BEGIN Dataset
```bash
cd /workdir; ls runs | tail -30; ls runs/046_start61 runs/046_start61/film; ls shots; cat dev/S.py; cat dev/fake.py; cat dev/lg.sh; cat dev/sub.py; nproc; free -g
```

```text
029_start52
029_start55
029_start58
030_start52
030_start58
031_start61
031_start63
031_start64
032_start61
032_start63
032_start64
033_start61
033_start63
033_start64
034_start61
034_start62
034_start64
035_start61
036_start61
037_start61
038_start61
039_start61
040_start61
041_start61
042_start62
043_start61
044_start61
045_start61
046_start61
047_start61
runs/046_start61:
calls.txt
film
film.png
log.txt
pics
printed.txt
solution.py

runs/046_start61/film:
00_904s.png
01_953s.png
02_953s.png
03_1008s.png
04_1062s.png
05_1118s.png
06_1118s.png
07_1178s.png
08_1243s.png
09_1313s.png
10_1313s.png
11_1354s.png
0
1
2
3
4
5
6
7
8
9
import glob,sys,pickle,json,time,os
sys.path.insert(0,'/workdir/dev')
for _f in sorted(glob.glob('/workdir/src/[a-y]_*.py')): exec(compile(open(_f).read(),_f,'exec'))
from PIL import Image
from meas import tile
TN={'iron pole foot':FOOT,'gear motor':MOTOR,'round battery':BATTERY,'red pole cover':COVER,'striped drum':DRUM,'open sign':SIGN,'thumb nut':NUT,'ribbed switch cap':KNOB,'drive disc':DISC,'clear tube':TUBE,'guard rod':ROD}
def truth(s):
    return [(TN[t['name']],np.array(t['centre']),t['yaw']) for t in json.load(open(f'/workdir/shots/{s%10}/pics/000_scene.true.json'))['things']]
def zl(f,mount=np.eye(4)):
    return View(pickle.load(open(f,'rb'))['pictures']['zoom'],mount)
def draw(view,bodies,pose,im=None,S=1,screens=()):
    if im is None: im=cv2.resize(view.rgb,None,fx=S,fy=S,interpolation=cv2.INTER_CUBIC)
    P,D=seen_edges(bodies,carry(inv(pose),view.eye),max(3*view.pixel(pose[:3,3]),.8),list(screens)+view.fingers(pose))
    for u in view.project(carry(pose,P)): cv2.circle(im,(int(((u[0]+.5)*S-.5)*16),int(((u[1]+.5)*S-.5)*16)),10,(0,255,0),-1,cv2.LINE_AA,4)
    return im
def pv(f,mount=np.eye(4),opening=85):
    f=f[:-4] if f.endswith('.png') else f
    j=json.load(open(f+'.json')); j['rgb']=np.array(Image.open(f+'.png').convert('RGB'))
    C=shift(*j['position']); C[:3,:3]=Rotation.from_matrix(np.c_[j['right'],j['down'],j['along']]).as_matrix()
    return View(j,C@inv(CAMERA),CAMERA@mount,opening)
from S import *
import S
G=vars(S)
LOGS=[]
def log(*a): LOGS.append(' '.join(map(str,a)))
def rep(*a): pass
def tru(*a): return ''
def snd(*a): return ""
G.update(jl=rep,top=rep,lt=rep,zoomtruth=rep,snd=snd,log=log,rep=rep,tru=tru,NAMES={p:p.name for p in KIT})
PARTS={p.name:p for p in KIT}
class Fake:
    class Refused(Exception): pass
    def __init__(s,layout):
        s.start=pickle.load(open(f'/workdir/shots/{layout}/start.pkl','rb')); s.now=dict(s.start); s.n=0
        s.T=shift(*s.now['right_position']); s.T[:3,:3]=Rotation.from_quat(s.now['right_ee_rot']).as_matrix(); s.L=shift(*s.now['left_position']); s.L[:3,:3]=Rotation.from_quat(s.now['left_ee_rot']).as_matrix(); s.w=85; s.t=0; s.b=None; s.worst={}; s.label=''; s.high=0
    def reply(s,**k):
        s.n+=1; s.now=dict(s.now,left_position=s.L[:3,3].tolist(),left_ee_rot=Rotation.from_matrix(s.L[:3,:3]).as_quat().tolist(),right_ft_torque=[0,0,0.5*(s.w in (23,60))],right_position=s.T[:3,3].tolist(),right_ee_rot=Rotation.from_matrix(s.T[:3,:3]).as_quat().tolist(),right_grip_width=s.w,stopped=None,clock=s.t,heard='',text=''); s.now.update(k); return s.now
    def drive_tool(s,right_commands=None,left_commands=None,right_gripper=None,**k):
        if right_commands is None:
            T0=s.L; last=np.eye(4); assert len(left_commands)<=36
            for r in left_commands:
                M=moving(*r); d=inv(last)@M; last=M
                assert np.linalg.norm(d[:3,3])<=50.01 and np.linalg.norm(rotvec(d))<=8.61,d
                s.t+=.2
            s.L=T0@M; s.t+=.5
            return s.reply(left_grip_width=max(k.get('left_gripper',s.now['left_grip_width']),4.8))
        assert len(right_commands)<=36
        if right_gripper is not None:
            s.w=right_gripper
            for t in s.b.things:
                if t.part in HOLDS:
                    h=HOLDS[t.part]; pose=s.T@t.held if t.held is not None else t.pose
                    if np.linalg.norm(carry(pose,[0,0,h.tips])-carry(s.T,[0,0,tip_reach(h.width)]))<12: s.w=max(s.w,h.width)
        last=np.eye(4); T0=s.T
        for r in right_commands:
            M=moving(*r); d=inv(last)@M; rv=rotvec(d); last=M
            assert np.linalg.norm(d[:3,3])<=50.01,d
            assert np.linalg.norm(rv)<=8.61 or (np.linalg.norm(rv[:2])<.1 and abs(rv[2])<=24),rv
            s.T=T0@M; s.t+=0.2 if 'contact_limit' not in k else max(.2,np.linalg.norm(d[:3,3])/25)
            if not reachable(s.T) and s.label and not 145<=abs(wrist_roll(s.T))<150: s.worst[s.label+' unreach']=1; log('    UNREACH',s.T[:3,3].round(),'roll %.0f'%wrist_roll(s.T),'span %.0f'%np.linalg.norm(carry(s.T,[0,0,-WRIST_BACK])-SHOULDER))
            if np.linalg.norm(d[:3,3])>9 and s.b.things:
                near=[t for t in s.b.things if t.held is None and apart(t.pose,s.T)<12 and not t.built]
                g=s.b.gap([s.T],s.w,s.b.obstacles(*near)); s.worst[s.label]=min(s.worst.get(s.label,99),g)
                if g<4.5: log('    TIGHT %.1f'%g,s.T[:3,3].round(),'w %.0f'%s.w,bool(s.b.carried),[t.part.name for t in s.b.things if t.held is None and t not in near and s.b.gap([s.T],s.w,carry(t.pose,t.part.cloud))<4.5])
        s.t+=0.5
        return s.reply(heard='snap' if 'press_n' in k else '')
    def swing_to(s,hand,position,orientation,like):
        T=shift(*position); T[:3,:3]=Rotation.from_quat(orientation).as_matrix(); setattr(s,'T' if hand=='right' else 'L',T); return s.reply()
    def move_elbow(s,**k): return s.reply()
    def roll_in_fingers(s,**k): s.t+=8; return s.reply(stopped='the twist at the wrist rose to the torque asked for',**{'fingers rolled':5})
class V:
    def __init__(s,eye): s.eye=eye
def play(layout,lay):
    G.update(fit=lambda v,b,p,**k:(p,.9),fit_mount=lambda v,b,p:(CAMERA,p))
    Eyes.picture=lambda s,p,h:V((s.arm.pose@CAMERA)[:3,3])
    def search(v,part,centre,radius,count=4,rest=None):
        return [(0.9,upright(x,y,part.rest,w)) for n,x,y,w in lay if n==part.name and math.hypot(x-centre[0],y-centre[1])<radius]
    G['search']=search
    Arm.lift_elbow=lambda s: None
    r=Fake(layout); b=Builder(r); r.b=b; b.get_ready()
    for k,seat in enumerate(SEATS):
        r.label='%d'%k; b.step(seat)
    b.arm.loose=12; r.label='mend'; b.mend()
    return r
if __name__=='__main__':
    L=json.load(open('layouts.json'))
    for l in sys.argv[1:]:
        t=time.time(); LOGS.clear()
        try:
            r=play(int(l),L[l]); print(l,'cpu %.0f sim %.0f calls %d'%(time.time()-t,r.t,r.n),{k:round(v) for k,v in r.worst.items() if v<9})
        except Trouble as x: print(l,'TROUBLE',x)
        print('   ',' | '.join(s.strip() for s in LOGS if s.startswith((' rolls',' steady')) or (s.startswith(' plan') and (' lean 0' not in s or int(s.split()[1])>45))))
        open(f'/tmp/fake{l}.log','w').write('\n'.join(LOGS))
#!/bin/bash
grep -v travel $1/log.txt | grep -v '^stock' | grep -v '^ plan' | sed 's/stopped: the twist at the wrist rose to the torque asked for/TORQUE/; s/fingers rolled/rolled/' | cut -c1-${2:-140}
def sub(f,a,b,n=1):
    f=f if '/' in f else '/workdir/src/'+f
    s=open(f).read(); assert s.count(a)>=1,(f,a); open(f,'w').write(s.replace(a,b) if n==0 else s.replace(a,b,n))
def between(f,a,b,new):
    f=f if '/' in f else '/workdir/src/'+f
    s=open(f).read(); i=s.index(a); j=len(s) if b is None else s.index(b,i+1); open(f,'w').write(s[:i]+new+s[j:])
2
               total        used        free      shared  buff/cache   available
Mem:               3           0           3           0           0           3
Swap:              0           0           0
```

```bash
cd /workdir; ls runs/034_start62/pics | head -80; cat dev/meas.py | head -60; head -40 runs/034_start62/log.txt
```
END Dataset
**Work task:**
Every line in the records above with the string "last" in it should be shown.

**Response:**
            T0=s.L; last=np.eye(4); assert len(left_commands)<=36
                M=moving(*r); d=inv(last)@M; last=M
        last=np.eye(4); T0=s.T
            M=moving(*r); d=inv(last)@M; rv=rotvec(d); last=M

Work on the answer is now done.